I have been given $ \{X_n;n>0\}$ as a sequence of i.i.d random variables and we another sequence $ \{Y_n;n>0\}$ defined such that $$Y_n=X_n+aX_{n-1}$$ where a is a real constant
I need to show that $ \{Y_n;n>0\}$ is a strictly stationary process. Now my usual approach to prove a strictly stationary process is to prove that the all the random variables $Y_n$ are independent but I don't think this is necessarily true in this case since the sum of iid RVs is not necessarily an iid itself.
Any hint on how to proceed?
Obviously the sequence $\{X_n\}_{n\geq1}$ is strictly stationary (independence, as you mention). It is left to verify that the function which maps $\{X_n\}_{n\geq1}$ to $\{Y_n\}_{n\geq1}$ behaves “well” when you shift the argument. I will leave you to discover what “well” means here.
EDIT:
The above was a hint. Since it might not have been entirely clear what I meant I decided to provide a full solution as well.
Firstly, it is not clear how $Y_1$ is defined. If one were to define $Y_1:=X_1$ then $\{Y_n\}_{n\geq1}$ is not strictly stationary (unless $a=0$). To get strict stationarity one has to introduce $X_0$ which is independent of $\{X_n\}_{n\geq1}$ and has the same distribution as $X_1$. Then the definition of $Y_n$ also makes sense for $n=1$. Notation wise, however, this is a bit annoying since the sequences $\{X_n\}_{n\geq0}$ and $\{Y_n\}_{n\geq1}$ start at different index. Instead I think the best fix is to change the definition of $Y_n$ slightly. I will define $Y'_n:=X_{n+1}+aX_n$. Note that $\{Y'_n\}_{n\geq1}\sim\{Y_n\}_{n\geq1}$ so we may prove strict stationarity for $\{Y'_n\}_{n\geq1}$ instead.

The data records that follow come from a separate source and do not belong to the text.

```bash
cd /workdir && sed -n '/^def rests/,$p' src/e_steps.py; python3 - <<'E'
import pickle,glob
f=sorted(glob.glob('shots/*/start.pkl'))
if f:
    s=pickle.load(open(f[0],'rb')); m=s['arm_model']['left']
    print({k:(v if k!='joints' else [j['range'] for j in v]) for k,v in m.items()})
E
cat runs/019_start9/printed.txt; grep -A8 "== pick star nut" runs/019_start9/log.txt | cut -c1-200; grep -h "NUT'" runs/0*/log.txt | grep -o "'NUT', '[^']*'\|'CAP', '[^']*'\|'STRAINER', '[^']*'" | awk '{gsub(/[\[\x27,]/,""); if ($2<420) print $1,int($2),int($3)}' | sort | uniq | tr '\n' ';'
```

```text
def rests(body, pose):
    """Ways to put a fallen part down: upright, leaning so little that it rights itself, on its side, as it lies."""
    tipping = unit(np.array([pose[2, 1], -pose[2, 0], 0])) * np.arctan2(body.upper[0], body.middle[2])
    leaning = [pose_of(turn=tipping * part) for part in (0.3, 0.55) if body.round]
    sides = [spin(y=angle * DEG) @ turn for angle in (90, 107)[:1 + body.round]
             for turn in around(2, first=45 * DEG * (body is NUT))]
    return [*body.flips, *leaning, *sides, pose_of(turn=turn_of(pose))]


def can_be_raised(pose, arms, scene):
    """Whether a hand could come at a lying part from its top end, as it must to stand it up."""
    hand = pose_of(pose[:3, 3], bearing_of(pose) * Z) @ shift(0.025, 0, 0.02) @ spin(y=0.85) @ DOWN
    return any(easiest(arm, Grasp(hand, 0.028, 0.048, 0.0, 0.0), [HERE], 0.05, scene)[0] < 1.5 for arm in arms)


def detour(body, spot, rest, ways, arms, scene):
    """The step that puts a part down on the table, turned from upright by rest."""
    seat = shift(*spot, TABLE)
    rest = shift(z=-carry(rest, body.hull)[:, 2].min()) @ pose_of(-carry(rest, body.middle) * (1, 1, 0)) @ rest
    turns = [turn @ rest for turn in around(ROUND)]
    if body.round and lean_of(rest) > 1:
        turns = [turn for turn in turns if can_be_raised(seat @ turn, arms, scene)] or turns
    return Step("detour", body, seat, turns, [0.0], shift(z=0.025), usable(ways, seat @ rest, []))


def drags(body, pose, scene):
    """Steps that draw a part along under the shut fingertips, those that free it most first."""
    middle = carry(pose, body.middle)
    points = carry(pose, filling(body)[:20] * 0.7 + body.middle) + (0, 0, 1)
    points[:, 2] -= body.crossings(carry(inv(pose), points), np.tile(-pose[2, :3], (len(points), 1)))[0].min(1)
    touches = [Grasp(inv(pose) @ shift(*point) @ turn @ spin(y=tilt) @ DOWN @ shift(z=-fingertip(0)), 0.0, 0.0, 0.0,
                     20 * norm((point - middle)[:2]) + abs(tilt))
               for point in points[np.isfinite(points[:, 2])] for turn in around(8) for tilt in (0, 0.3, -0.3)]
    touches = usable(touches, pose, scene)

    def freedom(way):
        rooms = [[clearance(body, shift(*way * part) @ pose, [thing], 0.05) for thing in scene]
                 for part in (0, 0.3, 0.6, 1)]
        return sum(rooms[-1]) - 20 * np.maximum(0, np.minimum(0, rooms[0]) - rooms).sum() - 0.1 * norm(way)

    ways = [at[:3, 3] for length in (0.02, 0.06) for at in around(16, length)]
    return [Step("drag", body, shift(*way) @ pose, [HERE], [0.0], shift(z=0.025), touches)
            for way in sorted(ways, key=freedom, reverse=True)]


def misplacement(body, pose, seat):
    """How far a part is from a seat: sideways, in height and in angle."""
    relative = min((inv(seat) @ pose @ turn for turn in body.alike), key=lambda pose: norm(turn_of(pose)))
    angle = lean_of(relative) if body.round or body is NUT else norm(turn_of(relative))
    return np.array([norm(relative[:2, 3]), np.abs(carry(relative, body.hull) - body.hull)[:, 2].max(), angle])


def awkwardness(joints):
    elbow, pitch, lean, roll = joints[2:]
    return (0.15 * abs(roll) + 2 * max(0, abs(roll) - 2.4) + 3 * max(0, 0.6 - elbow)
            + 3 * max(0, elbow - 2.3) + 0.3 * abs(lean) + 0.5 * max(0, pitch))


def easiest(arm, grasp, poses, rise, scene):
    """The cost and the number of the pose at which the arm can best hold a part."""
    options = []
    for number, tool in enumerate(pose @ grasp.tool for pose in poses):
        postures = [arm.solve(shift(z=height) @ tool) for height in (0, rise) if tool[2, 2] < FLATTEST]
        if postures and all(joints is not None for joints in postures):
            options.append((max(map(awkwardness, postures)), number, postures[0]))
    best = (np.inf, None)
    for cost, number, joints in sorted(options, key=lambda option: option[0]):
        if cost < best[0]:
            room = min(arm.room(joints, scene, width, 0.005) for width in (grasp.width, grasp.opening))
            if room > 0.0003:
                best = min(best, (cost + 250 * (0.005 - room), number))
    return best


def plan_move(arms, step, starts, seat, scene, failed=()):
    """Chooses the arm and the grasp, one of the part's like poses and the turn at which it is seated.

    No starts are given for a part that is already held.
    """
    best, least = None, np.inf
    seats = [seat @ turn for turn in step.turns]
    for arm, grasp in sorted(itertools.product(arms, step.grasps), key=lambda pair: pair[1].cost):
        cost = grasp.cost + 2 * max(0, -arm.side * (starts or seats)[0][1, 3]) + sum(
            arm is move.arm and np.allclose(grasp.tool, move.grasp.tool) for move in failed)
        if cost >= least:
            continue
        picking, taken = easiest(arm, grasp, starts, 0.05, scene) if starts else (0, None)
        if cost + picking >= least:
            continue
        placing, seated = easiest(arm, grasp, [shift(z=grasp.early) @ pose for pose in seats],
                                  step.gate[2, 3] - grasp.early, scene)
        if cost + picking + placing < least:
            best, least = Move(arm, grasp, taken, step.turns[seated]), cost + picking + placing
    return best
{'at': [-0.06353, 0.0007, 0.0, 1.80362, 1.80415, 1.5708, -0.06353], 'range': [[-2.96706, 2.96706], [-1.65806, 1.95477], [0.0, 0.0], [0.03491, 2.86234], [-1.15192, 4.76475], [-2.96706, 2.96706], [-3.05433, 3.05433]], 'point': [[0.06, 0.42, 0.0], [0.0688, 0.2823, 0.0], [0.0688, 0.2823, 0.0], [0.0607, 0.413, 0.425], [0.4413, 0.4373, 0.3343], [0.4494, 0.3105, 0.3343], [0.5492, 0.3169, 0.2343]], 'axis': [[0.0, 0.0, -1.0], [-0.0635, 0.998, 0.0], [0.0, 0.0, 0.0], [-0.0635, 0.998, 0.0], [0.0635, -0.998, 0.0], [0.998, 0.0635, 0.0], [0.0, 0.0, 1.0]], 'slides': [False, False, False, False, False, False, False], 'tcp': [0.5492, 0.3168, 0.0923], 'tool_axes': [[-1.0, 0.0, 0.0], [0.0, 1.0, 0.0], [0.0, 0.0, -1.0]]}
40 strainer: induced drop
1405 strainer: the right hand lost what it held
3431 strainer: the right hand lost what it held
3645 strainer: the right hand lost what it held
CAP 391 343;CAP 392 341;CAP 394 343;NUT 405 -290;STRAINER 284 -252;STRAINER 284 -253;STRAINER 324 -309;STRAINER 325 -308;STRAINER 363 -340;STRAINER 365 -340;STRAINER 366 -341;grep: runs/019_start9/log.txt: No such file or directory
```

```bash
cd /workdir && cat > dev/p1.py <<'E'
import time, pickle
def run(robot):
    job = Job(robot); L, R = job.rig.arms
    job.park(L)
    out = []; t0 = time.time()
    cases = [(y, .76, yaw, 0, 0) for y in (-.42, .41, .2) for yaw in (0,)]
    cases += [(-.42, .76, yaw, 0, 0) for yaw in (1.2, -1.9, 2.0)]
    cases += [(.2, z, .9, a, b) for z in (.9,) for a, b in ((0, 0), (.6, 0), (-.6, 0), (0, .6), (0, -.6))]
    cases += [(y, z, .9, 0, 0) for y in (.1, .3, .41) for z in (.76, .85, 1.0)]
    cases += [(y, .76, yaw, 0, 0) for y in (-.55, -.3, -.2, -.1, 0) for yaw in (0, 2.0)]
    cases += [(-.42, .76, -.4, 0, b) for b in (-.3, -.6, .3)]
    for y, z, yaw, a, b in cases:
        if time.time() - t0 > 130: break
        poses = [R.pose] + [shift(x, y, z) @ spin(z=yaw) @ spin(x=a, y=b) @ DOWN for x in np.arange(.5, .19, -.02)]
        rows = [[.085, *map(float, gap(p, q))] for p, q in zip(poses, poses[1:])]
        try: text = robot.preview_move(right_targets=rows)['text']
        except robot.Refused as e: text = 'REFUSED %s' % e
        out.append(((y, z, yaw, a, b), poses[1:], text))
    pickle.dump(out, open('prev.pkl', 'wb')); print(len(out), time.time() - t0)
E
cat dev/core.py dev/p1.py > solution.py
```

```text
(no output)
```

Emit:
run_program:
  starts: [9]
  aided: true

For $N\in\mathbb{N}$ let $\theta^N$ be the function which maps a sequence $\{x_n\}_{n\geq1}$ of real numbers to the shifted sequence $\{x_{N+n}\}_{n\geq1}$. By definition $\{Y'_n\}_{n\geq1}$ is strictly stationary if $\theta^N(\{Y'_n\}_{n\geq1})\sim\{Y'_n\}_{n\geq1}$ for all $N\in\mathbb{N}$.
As I mention it is fairly obvious that $\{X_n\}_{n\geq1}$ is strictly stationary because it is an i.i.d. sequence. Since the this is simple to prove I am happy to do it here. To show that $\theta^N(\{X_n\}_{n\geq1})\sim\{X_n\}_{n\geq1}$ for some $N\in\mathbb{N}$ we must prove that all finite dimensional distributions are identical. We take integers $0\leq n_1<n_2<\dotsc<n_m$ for some $m\in\mathbb{B}$ and immediately see that $$ (X_{N+n_1},\dotsc,X_{N+n_m})\sim(X_{n_1},\dotsc,X_{n_m}). $$ Indeed, since the $X_n$'s are i.i.d. the left- and right-hand side both have distribution $P_{X_1}^{\otimes m}$ (product measure of $P_{X_1}$ $m$ times), where $P_{X_1}$ is the distribution of $X_1$.
We will then consider the function $f$ which maps $\{X_n\}_{n\geq1}$ to $\{Y'_n\}_{n\geq1}$. To be precise $$ f(\{x_n\}_{n\geq1})_m=x_{m+1}+ax_{m} $$ for $m\in\mathbb{N}$. This function has an important property, namely that $f\circ\theta^N=\theta^N\circ f$ for all $N\in\mathbb{N}$. Indeed, $$ f(\theta^N(\{x_n\}_{n\geq1}))_m=x_{N+m+1}+ax_{N+m}=\theta^N(f(\{x_n\}_{n\geq1}))_m $$ for all $m\in\mathbb{N}$.
The stationarity of $\{Y'_n\}_{n\geq1}$ is obtained from the observations above. We simply see that $$ \theta^N(\{Y'_n\}_{n\geq1})=\theta^N(f(\{X_n\}_{n\geq1}))=f(\theta^N(\{X_n\}_{n\geq1}))\sim f(\{X_n\}_{n\geq1})=\{Y_n\}_{n\geq1} $$ for any $N\in\mathbb{N}$.